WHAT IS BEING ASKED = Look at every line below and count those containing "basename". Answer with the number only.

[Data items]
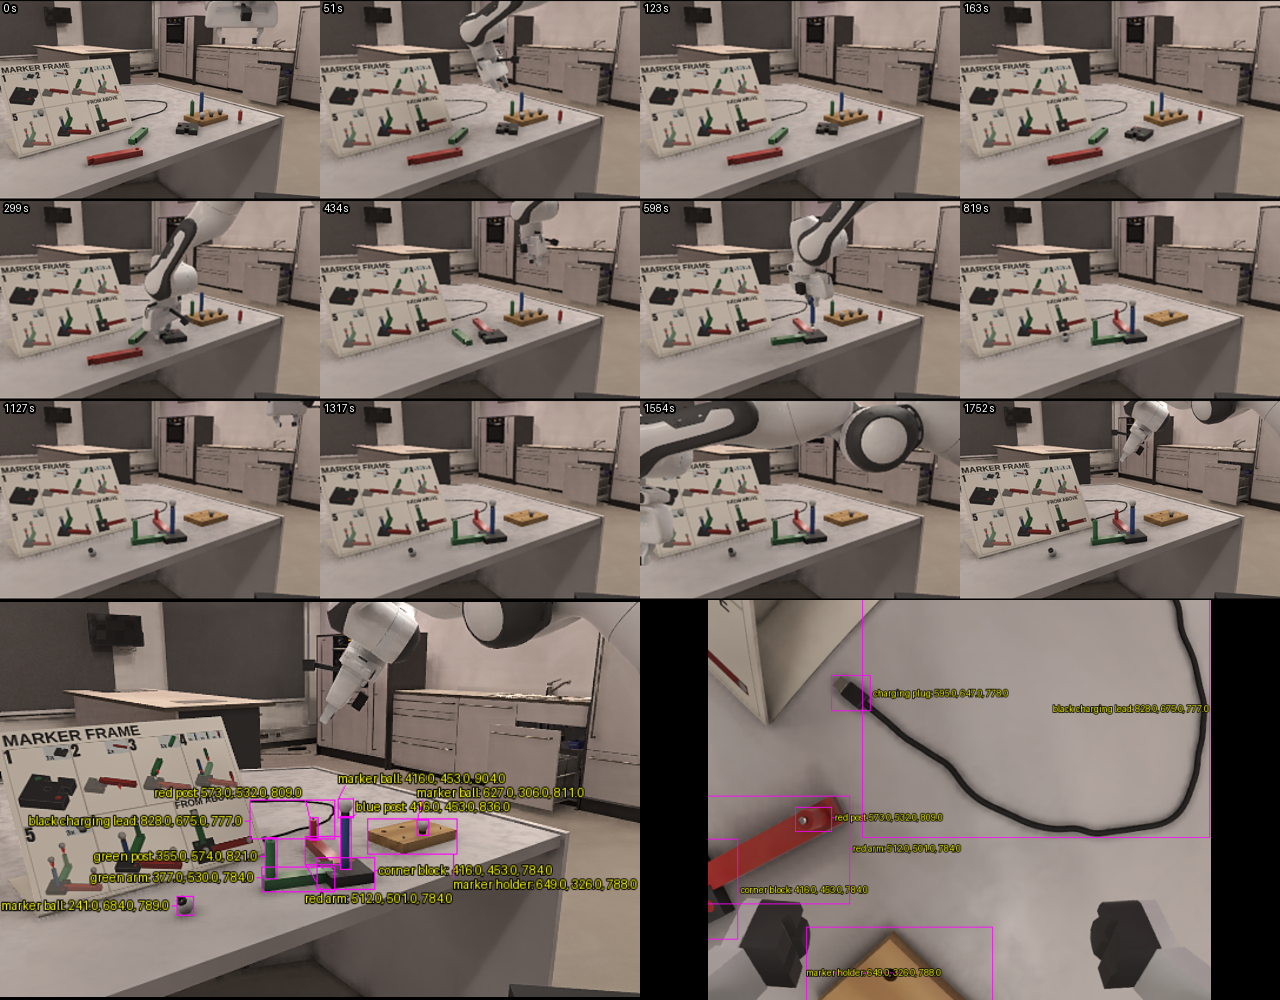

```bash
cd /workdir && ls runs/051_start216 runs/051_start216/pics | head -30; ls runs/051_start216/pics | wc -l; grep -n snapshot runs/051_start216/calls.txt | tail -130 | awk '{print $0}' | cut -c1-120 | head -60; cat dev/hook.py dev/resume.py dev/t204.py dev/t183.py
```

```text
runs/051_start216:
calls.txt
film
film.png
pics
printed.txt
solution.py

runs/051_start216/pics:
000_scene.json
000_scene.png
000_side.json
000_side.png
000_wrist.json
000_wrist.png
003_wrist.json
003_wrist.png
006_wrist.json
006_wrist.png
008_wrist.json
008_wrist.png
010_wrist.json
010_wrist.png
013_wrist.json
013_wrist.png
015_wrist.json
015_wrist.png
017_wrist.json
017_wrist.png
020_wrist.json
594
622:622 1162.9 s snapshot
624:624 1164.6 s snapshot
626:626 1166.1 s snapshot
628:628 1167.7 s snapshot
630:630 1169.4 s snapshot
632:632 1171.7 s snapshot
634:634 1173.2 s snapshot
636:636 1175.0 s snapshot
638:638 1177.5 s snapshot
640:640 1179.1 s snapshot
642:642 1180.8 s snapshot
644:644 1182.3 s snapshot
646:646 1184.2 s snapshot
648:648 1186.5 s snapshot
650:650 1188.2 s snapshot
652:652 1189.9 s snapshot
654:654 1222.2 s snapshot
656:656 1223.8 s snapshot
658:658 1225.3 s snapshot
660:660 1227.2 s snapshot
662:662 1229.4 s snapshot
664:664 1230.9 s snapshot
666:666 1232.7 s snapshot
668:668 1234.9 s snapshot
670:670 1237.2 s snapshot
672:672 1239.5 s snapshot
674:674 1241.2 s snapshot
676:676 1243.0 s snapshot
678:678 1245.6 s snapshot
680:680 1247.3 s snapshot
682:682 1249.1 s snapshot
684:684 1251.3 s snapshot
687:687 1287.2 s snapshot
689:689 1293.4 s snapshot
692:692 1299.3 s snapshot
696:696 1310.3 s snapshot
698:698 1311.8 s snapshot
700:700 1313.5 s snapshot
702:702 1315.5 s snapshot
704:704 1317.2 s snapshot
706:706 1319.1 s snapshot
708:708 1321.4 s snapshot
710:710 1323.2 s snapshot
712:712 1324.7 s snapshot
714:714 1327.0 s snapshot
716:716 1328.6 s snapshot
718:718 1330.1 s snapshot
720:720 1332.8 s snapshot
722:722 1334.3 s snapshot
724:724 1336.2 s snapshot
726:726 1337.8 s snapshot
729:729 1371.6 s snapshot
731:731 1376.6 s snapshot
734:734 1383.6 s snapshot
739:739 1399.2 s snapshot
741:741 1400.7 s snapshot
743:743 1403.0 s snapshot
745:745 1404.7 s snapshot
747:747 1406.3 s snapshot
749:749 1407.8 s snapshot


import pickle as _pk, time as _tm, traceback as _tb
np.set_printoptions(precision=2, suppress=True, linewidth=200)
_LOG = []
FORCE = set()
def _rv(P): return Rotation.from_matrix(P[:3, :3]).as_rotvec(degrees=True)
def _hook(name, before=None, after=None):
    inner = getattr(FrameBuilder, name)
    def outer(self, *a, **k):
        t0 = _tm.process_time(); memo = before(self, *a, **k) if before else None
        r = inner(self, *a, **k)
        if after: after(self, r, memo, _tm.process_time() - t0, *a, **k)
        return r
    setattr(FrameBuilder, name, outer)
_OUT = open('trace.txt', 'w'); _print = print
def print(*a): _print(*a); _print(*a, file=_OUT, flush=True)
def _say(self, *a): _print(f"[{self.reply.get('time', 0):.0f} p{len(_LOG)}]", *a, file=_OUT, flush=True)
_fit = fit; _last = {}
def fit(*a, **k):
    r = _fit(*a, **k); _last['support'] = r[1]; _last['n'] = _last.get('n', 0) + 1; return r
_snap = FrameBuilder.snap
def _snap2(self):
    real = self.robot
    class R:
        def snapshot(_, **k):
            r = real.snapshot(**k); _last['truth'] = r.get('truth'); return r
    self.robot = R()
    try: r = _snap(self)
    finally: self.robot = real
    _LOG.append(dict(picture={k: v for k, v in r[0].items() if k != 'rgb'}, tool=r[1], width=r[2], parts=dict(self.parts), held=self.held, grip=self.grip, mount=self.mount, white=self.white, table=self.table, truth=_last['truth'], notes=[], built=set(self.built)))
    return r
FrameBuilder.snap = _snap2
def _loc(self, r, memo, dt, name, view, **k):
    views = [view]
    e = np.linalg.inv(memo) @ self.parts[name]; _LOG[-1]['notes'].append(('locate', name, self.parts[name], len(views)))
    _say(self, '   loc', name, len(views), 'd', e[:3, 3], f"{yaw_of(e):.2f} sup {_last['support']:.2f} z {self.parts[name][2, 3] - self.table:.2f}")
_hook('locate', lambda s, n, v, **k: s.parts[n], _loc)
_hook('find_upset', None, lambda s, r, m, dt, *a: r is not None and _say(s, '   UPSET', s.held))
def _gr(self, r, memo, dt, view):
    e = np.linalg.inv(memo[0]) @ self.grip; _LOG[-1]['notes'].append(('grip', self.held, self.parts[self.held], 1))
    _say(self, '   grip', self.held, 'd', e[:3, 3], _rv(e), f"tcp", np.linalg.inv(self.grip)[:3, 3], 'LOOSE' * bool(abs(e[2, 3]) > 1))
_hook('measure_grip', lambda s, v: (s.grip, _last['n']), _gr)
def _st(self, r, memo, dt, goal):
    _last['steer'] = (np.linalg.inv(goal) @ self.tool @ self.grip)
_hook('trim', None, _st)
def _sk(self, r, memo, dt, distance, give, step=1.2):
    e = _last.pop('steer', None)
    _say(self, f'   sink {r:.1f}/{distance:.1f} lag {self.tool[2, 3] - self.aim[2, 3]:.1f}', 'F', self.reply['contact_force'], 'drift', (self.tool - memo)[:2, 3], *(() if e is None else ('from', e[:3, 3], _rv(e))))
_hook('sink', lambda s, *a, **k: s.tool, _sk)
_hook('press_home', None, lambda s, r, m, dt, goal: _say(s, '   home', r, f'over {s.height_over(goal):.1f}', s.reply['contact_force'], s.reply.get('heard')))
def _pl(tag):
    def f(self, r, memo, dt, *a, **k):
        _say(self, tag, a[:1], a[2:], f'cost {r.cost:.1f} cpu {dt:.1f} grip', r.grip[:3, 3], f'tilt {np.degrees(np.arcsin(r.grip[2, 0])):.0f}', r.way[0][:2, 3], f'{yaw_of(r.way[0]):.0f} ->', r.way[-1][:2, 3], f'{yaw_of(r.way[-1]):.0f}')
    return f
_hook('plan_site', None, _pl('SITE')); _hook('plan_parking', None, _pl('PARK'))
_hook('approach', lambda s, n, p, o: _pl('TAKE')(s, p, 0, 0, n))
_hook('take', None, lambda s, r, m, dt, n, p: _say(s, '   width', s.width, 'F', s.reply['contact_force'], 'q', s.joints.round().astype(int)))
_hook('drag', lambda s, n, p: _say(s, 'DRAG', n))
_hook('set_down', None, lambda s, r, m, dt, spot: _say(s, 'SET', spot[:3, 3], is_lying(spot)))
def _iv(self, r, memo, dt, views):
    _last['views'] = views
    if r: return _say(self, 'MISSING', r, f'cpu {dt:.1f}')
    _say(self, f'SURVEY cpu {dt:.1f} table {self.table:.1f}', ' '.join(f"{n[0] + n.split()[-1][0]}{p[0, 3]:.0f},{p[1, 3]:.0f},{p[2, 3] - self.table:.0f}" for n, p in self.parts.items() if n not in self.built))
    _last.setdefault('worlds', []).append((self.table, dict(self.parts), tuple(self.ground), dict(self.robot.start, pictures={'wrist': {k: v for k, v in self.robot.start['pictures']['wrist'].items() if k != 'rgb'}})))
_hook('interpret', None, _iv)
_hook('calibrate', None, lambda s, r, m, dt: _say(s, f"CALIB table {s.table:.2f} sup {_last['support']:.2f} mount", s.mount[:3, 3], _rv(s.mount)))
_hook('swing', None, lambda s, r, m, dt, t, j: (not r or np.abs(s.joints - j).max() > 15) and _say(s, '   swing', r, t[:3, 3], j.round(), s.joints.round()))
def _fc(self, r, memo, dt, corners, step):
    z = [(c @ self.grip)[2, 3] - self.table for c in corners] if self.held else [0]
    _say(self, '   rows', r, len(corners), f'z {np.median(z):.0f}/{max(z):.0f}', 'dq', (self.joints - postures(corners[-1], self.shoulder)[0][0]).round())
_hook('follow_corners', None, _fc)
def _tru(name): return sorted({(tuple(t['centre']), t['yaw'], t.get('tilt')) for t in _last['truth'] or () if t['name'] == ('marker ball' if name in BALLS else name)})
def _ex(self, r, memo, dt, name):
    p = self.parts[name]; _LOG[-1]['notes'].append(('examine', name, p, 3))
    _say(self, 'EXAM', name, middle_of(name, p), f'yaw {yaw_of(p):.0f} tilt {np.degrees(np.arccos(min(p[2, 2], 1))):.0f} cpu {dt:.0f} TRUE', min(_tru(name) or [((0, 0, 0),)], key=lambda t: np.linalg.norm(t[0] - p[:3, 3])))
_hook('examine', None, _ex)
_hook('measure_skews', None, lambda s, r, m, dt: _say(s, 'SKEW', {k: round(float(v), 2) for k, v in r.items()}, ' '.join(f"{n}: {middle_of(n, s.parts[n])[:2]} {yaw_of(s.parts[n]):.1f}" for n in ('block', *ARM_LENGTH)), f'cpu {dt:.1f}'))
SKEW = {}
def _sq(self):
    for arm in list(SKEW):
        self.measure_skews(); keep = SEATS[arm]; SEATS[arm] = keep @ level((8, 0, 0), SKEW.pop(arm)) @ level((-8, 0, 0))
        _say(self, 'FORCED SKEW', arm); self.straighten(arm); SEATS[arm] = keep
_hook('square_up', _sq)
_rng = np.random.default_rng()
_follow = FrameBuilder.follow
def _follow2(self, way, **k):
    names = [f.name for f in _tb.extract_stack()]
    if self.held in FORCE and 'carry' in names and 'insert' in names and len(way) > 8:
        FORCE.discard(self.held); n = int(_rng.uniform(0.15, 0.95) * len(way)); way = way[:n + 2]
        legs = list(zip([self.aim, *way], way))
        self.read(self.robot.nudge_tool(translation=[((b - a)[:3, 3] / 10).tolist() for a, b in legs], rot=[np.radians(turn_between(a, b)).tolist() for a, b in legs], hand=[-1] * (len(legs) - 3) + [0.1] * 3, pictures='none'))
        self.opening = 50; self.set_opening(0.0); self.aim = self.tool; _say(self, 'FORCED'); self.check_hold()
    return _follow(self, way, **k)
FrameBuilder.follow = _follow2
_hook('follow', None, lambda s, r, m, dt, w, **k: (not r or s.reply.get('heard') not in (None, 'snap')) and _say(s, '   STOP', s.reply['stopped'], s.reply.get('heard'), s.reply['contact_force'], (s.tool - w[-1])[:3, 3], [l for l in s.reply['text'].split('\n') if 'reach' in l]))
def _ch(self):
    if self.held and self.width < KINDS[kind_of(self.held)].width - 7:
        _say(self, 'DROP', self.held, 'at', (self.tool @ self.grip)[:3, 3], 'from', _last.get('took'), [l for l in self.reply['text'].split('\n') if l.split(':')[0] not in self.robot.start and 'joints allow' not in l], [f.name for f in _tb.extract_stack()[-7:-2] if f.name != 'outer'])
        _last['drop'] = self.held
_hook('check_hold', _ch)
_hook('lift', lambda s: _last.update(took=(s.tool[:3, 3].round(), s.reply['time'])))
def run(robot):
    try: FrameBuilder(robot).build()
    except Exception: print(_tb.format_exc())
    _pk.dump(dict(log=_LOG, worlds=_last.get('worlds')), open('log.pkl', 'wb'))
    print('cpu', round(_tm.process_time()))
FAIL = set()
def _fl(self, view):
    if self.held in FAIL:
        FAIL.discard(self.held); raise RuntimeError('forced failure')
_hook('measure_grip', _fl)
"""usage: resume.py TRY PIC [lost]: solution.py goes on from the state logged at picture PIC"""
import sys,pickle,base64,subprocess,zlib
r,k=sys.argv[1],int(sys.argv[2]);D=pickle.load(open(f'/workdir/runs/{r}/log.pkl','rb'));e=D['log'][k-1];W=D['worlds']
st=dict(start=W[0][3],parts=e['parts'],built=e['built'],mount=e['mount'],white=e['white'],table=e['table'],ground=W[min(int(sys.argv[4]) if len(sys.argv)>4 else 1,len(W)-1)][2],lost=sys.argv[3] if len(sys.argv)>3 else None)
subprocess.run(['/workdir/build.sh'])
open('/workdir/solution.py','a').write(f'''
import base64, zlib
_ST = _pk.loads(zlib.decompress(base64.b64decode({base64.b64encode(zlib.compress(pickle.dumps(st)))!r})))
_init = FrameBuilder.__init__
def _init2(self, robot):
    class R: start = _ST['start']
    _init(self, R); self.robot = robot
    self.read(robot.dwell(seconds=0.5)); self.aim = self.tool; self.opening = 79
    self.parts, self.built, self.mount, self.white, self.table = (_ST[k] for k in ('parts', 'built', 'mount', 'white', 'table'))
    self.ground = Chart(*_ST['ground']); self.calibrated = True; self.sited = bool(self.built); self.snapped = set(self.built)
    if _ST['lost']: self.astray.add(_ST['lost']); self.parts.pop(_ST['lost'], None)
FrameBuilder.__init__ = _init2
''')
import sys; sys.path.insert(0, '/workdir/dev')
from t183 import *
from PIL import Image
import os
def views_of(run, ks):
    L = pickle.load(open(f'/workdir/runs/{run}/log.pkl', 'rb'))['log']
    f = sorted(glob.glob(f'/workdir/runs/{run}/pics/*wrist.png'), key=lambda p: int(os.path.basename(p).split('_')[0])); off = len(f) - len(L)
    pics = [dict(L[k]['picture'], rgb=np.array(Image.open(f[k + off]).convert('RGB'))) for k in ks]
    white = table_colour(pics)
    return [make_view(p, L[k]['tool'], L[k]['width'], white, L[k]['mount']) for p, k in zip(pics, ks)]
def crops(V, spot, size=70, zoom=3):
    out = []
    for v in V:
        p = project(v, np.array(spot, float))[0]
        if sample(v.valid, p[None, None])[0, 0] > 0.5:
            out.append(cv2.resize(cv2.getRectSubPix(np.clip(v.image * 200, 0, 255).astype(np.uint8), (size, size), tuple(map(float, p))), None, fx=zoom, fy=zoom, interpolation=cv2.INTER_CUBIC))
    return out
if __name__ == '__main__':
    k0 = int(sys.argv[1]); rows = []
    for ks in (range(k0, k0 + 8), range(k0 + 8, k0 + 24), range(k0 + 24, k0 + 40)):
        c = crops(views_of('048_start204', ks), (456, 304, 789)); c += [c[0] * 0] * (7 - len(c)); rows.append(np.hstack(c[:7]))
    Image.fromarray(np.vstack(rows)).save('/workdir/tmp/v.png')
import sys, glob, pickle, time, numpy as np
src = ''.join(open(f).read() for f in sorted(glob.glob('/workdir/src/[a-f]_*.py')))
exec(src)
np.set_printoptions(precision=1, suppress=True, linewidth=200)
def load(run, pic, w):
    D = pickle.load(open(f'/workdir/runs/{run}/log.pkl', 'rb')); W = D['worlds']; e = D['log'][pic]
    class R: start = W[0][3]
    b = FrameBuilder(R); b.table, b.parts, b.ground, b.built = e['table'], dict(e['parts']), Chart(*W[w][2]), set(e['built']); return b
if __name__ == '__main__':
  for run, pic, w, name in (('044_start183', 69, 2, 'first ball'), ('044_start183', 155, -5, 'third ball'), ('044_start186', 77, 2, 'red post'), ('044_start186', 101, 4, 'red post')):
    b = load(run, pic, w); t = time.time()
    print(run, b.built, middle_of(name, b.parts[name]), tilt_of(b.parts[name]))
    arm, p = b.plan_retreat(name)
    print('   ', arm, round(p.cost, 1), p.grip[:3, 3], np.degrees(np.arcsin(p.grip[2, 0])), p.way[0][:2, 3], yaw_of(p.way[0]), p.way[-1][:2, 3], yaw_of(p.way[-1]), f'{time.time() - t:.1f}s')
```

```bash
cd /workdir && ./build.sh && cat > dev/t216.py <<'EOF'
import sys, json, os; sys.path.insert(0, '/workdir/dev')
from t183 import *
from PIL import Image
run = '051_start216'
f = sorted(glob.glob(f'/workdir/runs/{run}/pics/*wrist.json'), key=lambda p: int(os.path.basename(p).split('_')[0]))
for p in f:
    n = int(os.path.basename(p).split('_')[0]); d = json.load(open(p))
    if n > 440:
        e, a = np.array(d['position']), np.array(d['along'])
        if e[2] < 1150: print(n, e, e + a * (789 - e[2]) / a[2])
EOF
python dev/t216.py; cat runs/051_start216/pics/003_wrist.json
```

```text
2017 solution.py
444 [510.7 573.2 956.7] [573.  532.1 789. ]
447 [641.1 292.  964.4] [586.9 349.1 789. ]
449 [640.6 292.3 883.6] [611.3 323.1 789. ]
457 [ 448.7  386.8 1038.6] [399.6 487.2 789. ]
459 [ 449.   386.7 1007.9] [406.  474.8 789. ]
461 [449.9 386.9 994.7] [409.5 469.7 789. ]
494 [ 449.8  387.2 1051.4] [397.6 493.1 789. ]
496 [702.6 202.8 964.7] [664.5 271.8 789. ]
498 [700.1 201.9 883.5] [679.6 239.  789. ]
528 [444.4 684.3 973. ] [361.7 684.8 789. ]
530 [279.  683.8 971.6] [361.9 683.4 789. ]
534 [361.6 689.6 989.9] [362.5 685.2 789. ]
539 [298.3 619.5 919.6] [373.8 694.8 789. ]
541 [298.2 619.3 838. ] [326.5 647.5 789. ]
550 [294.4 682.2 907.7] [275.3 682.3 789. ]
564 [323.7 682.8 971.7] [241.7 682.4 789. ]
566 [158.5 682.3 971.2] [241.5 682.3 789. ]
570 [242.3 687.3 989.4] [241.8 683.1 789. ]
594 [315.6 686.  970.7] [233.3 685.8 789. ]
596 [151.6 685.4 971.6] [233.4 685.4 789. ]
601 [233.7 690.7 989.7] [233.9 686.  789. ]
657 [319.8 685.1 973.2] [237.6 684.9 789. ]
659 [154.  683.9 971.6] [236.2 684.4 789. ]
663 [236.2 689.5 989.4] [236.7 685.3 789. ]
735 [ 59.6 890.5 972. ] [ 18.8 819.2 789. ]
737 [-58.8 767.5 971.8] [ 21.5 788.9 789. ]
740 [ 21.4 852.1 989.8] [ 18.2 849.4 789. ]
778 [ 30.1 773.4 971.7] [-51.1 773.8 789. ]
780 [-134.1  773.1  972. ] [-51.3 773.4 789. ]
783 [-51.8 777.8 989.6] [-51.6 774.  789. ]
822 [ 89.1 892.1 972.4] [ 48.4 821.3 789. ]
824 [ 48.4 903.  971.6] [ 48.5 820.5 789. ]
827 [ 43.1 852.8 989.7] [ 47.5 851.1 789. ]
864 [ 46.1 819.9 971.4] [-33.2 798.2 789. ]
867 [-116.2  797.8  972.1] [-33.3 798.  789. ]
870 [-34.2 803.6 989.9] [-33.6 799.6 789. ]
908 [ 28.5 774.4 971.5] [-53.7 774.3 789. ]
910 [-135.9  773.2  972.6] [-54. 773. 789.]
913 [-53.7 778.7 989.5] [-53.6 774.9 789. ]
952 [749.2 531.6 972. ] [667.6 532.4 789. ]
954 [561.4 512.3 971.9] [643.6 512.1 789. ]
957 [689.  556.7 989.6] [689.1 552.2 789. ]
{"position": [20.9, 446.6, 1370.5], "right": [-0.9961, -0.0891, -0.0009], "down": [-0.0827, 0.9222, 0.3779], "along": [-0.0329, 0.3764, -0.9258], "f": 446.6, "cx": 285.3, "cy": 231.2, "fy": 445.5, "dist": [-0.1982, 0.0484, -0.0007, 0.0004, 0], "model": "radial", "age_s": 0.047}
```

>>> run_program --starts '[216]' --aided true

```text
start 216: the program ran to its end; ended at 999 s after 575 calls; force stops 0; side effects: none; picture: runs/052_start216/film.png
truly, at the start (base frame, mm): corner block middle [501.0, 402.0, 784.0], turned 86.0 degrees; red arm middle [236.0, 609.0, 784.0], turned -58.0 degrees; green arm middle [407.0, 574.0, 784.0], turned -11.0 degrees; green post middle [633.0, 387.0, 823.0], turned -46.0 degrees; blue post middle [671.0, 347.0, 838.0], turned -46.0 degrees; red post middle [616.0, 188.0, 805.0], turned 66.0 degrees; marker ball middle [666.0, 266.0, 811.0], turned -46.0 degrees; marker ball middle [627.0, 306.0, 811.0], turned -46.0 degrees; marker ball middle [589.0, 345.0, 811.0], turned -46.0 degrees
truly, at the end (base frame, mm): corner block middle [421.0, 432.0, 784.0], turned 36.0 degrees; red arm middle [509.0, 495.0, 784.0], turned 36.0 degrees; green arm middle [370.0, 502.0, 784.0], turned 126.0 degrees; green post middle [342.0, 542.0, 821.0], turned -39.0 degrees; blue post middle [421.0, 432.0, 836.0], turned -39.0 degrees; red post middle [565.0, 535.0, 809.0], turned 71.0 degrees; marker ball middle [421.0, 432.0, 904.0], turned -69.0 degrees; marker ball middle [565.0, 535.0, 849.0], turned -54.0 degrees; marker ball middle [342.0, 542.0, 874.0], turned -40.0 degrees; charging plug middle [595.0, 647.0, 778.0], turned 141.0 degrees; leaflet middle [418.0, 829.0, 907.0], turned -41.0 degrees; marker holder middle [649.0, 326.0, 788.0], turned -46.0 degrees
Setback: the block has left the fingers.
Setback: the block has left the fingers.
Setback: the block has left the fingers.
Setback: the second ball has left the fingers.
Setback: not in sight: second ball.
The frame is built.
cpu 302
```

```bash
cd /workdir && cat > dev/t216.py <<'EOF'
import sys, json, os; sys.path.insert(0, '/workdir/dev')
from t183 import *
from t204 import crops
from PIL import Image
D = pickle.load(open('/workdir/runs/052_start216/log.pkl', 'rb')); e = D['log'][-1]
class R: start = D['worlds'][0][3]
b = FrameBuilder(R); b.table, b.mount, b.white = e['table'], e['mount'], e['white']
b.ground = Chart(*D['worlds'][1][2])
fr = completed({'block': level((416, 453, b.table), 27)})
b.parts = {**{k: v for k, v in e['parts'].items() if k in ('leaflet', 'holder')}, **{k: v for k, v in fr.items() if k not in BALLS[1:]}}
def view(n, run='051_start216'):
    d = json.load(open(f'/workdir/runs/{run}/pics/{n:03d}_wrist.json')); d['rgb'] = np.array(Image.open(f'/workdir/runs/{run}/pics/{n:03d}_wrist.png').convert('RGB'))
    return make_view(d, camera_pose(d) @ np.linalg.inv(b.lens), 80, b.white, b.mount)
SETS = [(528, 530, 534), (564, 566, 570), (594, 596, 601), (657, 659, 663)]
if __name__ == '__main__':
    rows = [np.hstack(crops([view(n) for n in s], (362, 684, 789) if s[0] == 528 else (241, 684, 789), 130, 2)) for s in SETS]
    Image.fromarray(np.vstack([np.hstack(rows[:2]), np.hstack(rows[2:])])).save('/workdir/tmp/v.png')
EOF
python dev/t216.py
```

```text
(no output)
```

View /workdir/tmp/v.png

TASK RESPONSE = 3